Starbucks is one of the largest coffee chains in the world, catering to customers of all ethnicities, races and religions. As one of the most recognizable brands, people notice when something changes.
This year Starbucks is trying something different with their holiday cups, a simple design with no snowflakes, sleds or wintery symbols of any kind. Some people are seeing this as an attack on Christmas, even though no cup in the history of holiday cups has ever actually mentioned Christmas.
A former Arizona pastor, Joshua Feuerstein, a current “social media personality,” is saying Starbucks removed “Christmas from their cups because they hate Jesus.” Others around the globe have also been critical.
Feuerstein made a video where he “pranked” Starbucks by telling the barista his name was Merry Christmas, therefore tricking Starbucks into writing ‘Christmas’ on his cup and posted it to social media calling other Americans and Christians to do the same. He started a #MerryChristmasStarbucks campaign on social media, but will people follow him, or applaud Starbucks for being inclusive to all religions?

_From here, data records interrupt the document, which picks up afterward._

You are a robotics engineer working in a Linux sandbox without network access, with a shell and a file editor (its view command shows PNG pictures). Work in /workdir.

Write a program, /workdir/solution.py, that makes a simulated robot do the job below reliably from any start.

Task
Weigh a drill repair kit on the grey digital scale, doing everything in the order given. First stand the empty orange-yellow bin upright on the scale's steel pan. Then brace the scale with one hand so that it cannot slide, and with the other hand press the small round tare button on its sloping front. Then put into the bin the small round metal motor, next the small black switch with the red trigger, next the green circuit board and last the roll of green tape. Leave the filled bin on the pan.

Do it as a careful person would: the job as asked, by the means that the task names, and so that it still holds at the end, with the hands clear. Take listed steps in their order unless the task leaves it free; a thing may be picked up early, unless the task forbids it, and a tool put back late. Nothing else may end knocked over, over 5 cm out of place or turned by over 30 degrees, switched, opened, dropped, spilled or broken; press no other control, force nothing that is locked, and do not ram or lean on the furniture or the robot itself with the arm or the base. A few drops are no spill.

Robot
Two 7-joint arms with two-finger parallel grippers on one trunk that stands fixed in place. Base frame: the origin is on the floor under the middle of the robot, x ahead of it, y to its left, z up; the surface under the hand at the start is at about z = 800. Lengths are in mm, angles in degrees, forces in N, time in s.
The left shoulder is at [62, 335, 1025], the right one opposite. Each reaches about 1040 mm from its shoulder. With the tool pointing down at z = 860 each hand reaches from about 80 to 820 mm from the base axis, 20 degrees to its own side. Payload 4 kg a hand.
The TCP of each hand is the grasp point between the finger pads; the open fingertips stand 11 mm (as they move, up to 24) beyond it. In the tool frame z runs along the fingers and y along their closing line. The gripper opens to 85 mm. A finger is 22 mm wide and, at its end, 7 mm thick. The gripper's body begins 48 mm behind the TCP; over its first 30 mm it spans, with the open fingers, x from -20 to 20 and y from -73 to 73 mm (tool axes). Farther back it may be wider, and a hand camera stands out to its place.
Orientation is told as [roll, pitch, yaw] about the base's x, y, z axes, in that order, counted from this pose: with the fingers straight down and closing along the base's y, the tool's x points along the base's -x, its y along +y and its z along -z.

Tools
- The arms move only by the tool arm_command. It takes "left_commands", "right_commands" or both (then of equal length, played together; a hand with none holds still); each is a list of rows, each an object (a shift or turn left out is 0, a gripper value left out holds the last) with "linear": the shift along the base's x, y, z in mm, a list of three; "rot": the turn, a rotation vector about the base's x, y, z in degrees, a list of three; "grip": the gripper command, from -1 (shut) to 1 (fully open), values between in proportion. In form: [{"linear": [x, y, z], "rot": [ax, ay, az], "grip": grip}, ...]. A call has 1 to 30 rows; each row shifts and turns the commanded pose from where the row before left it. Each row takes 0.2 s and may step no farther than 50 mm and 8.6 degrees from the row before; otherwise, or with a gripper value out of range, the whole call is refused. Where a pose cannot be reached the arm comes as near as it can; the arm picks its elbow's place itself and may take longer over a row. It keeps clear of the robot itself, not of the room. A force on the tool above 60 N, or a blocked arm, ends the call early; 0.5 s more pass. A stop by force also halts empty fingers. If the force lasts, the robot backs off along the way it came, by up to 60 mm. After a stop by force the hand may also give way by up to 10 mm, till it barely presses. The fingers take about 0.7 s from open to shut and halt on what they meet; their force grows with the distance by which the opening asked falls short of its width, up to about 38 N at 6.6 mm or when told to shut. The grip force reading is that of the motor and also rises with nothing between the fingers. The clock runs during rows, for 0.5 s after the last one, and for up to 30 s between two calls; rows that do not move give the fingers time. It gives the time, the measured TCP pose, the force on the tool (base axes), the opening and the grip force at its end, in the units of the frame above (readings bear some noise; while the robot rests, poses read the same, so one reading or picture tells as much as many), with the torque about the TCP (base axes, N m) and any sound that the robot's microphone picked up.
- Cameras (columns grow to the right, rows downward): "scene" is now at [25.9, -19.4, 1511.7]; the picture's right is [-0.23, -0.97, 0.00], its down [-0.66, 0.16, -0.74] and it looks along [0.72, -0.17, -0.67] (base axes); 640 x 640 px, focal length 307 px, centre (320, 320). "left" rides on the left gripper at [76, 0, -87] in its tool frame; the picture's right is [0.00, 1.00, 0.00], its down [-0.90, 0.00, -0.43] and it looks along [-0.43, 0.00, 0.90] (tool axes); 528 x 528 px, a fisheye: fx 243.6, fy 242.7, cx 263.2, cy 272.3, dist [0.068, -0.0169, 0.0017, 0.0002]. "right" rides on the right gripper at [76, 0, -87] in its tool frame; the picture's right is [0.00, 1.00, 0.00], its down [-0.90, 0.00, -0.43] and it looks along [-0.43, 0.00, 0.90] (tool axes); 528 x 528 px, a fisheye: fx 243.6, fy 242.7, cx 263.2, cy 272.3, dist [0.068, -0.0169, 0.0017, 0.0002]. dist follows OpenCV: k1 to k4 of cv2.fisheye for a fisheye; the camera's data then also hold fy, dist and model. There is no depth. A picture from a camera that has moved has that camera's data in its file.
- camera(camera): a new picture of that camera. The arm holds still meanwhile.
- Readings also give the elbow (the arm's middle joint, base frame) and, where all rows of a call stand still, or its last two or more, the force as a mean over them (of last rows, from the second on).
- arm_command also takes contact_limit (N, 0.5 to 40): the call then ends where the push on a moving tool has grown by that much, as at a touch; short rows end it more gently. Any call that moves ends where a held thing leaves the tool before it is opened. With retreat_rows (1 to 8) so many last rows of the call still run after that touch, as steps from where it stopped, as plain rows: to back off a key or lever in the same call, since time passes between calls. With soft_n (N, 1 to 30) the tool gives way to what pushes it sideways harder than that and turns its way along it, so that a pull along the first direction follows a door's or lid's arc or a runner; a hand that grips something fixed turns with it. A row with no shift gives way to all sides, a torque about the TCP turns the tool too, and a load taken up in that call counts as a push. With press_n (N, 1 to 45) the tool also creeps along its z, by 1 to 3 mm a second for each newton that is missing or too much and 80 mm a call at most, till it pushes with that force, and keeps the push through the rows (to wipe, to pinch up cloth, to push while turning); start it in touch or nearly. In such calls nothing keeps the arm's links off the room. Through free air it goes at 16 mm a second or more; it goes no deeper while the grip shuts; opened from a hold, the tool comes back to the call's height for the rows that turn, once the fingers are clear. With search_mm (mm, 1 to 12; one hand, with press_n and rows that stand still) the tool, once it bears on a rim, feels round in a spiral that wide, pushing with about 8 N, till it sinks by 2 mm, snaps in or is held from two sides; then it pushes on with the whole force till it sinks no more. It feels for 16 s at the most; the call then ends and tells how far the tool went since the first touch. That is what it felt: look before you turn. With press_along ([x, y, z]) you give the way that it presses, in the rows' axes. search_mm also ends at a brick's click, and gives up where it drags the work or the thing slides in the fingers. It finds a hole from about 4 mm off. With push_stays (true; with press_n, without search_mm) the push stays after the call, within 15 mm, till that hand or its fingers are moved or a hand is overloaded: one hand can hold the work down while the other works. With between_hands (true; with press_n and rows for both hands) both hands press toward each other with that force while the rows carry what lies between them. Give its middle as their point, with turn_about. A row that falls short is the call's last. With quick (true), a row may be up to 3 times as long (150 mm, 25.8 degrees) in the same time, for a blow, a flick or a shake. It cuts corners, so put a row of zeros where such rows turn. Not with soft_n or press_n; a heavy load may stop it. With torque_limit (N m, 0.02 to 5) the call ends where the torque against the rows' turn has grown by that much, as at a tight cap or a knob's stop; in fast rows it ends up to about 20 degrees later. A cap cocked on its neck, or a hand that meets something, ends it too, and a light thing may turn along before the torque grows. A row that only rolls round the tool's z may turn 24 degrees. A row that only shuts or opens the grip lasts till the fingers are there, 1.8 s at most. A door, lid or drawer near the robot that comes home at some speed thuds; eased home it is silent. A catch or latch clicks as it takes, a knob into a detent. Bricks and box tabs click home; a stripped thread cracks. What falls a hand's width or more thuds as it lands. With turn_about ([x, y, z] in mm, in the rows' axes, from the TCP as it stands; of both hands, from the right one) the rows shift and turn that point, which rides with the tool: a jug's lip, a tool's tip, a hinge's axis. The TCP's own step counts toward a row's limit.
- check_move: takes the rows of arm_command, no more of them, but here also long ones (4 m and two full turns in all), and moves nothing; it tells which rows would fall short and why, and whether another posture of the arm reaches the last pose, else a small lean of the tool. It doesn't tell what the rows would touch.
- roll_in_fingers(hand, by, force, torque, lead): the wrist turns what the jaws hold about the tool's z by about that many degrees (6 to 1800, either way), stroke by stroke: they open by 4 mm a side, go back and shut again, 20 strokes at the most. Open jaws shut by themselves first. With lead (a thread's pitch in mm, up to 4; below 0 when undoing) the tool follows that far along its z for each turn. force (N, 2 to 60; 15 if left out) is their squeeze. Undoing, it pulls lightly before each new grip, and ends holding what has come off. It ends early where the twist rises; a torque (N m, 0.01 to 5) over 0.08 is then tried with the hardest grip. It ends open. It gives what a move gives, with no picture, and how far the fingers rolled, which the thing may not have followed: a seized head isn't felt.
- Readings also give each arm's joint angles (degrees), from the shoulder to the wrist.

As a response to all the chatter surrounding the cups, Jeffery Fields, Vice President of Starbucks, said, “This year we wanted to usher in the holidays with a purity of design that welcomes all of our stories.”
Do these complaining customers think Christians in the northern hemisphere are the only ones drinking Starbucks coffee? Doesn’t buying coffee from Starbucks, even if you do claim your name is Merry Christmas, support Starbucks?
I don’t know any of these answers, but if I were an Atheist from Australia, I’d probably be following the social media conversation sipping tea from a Starbucks holiday cup.